A operadora NOS eleva os lucros para 128 milhões com impulso do setor empresarial e tecnológico
A operadora de telecomunicações NOS fechou o primeiro semestre com um resultado líquido de 128,1 milhões de euros. Este valor representa uma subida de 13,7% face ao mesmo período do ano anterior. A em...

A operadora de telecomunicações NOS fechou o primeiro semestre com um resultado líquido de 128,1 milhões de euros. Este valor representa uma subida de 13,7% face ao mesmo período do ano anterior. A empresa liderada por Miguel Almeida contornou a forte pressão do mercado de consumo através do crescimento sustentado nas áreas de tecnologias de informação (TI) e no segmento corporativo.
O peso do setor empresarial e tecnológico
A receita consolidada atingiu 918,5 milhões de euros, o que traduz um ligeiro aumento de 1%. As vendas globais em telecomunicações estabilizaram nos 782,2 milhões de euros.
O destaque pertence ao segmento empresarial, que avançou 3%. A unidade de TI, que junta a operação da NOS e da Claranet Portugal, disparou 13,4% para 103,5 milhões de euros. A venda de licenças e equipamentos impulsionou estes números, compensando a quebra sentida no mercado grossista.
Eficiência gerada pela inteligência artificial
O lucro antes de juros, impostos, depreciações e amortizações (EBITDA) melhorou 2,3% e fixou-se nos 409,3 milhões de euros.

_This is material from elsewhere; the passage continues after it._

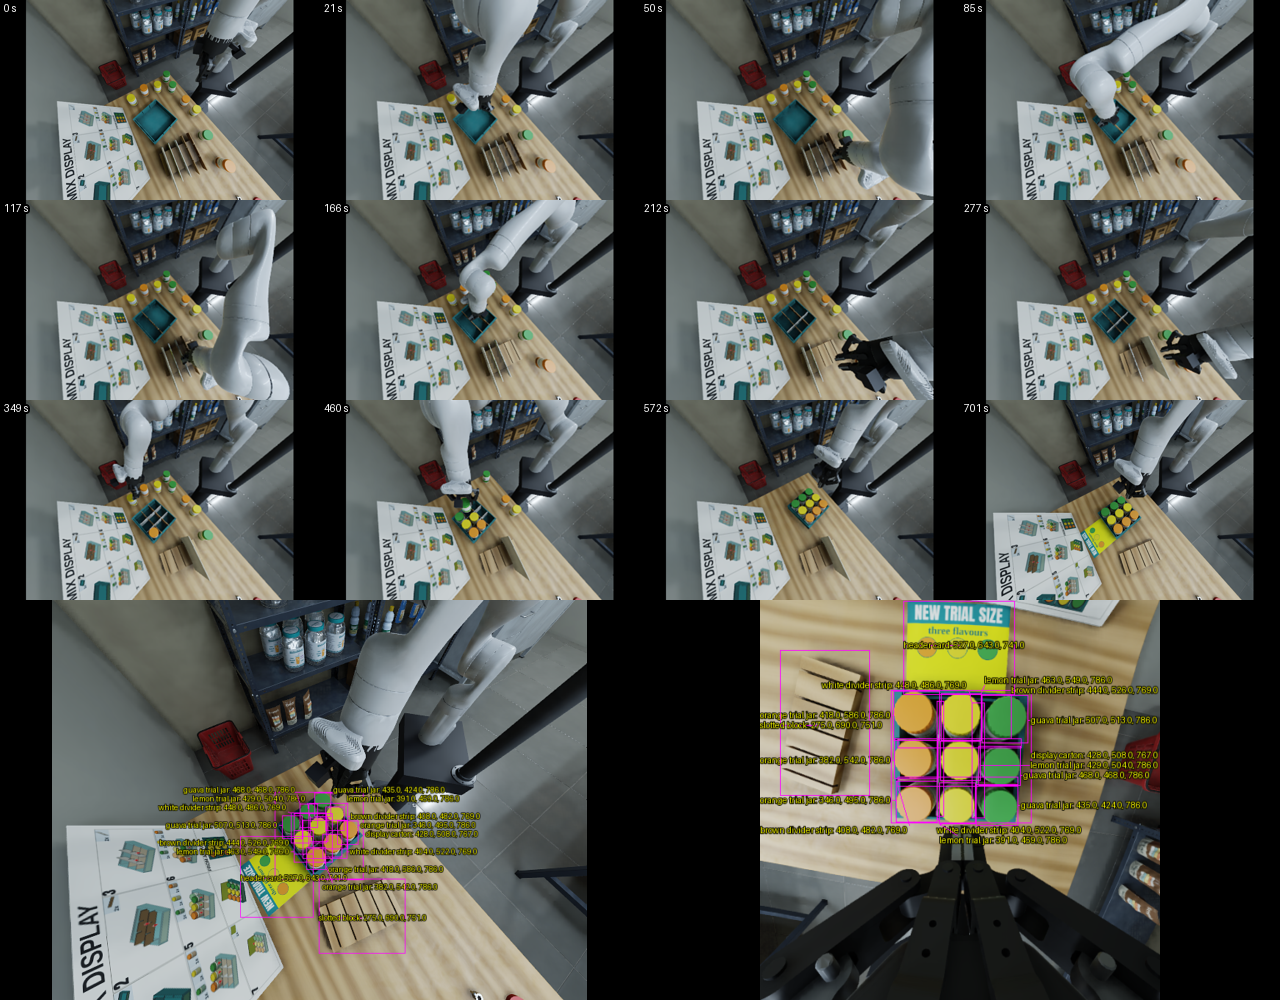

A integração de ferramentas de inteligência artificial revelou-se determinante na operação da empresa.
A tecnologia otimizou dinâmicas internas em diversas áreas críticas. O presidente executivo destaca que a automatização gera ganhos claros de produtividade. Esta estratégia sustenta a expansão da margem financeira num contexto onde a concorrência no mercado retalhista se mantém bastante agressiva.
Expansão móvel e sucesso nas bilheteiras
A base de subscritores acompanhou o ritmo dos resultados financeiros. A empresa angariou mais 229,2 mil serviços durante a primeira metade do ano. A rede móvel liderou a tabela de adesões, ao somar 206,1 mil novos contratos e elevar o parque total para quase 5,8 milhões.
O negócio do cinema e audiovisuais também entregou contas sólidas. As receitas da divisão cresceram 3,2% para 50,5 milhões de euros. A maior afluência às salas, motivada por grandes êxitos de bilheteira, reforçou a posição do grupo no panorama do entretenimento nacional.